Zachary Mezzo, 21, of Mineola, followed that trajectory. "I learned how to play when I was really young," says the New York University senior, who is studying music composition. "Then when the pandemic started, I really got back into playing more. When the Long Island Chess Club reopened, I wanted to try playing in some real competitive games. I was really excited when ‘The Queen’s Gambit’ came out, because it was getting chess into the mainstream. I was seeing more of my friends become interested in something I really cared about."
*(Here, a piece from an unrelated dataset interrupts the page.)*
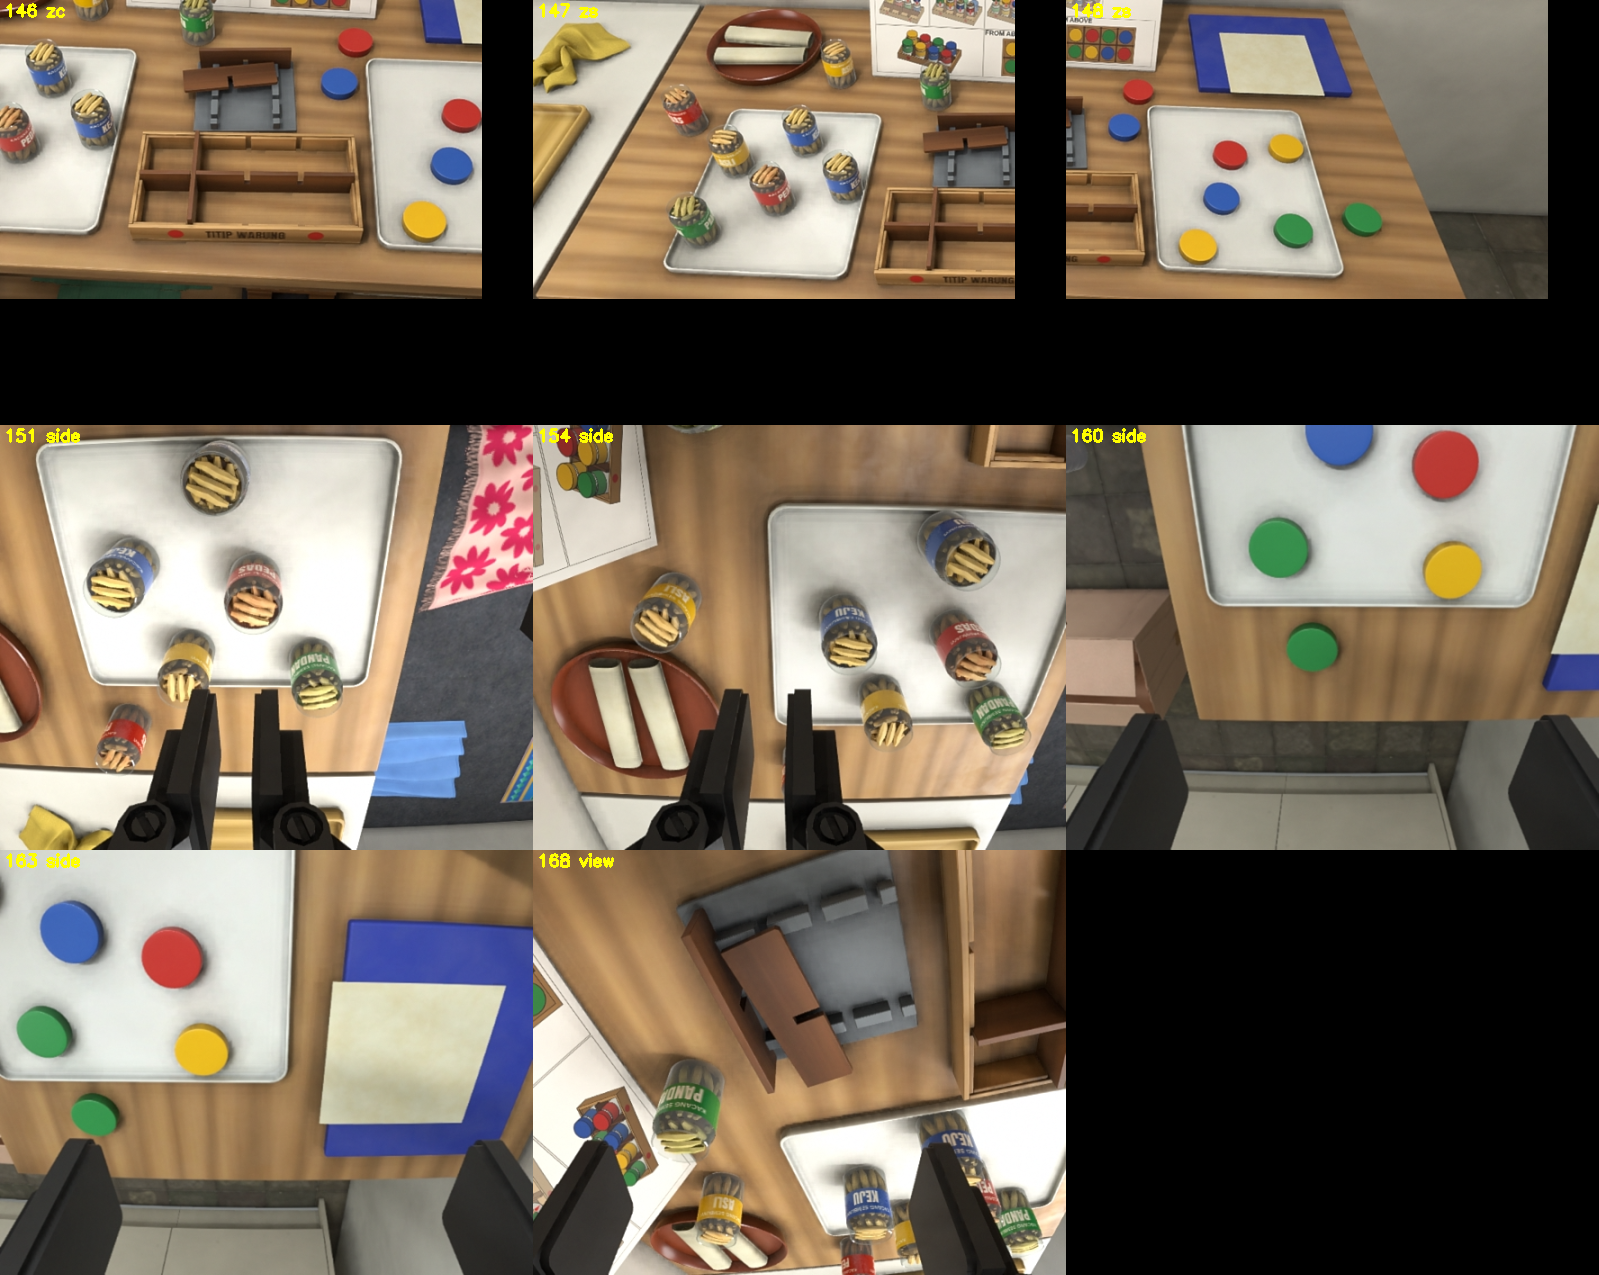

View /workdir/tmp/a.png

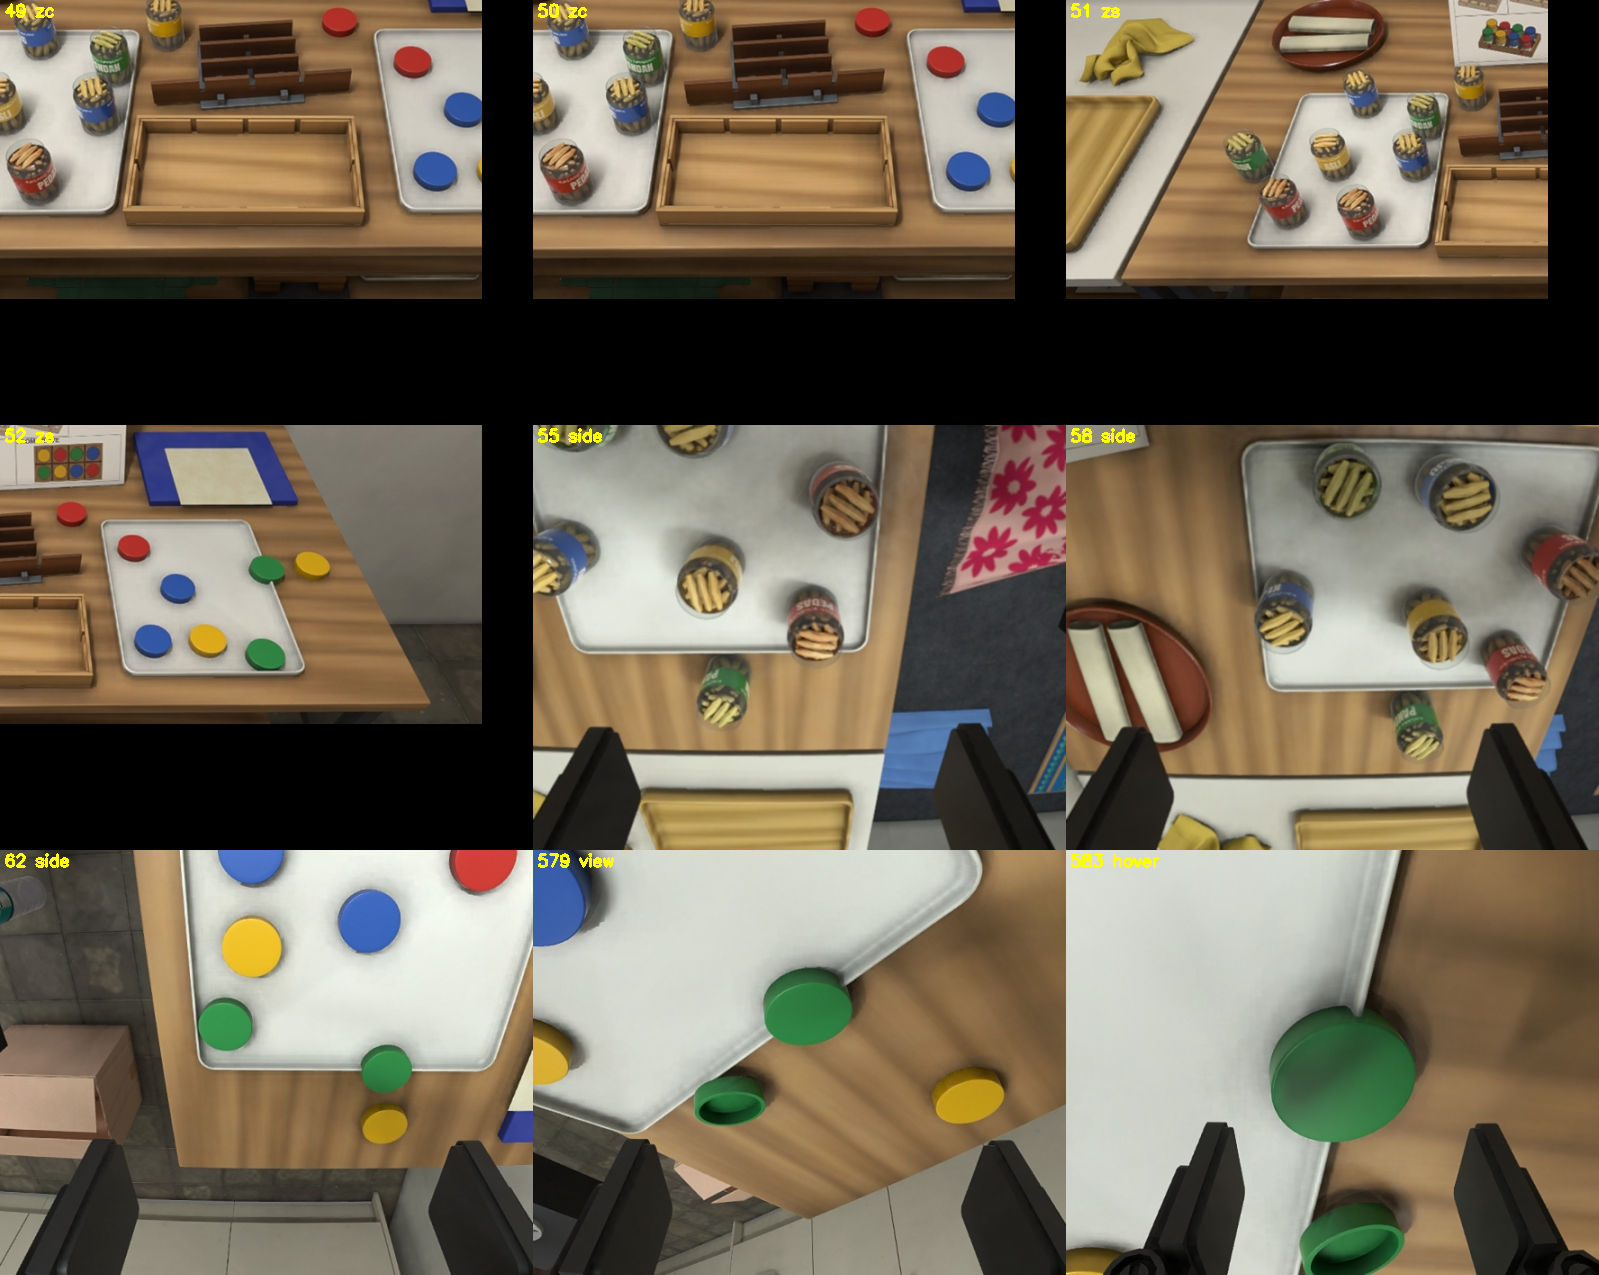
Neil Goldberg, owner of Main Street Board Game Café in Huntington, says he didn’t understand why he was suddenly getting so many calls asking about whether he carried chess sets until his wife put two and two together. And when customers come in to play games in person at the cafe, he notices more of them choosing to play chess. He’s increased his inventory. "They’re starting to move at a much higher rate," he says of chess sets.

According to the Port Washington-based NPD Group, sales of chess sets jumped 87% in the United States in the three weeks following "The Queen’s Gambit" debut, and chess book sales rose 603%.

YOUNG ADULTS SHOW INTEREST

The Long Island Chess Club has a 400-member Facebook page, and "I’ve been getting more requests in the past two months than in the past year," Bellon says. "They’re asking ‘What do I need to join? How do I join the U.S. Chess Federation? How long are tournaments?" And, while he's gotten more women asking questions about the game than ever before, he says that chess remains a male-dominated pursuit. Chess.com's Barton says that his site has seen an increase in the number of women playing since "The Queen's Gambit," with about one-third of new players during the first week of December being female, the highest the site has ever seen. "Typically it's hovering around 25%," he says of the numbers before the show aired.

Daniel Delacruz, 39, an ice-cream maker from South Jamesport, is a high-level chess player. He says the renewed interest in chess has made him want to take it more seriously, so he's studying so he can offer more value to adults who pay him $35 an hour for online lessons.

Though "The Queen’s Gambit" is geared to adults, the interest spurred by it has spilled over into the children’s chess world, Barton says. Chess.com’s sister site chesskid.com has seen a similar spike in interest, he says. "Parents are looking for something for kids to engage with. They’re fine with their kids being addicted to video games when that game is chess."

Young adults such as Mezzo are also being enticed, in part because of expert players streaming their games on sites such as Twitch.com and YouTube, Barton and Mezzo both say. "Chess was primed for a moment like this," Barton says.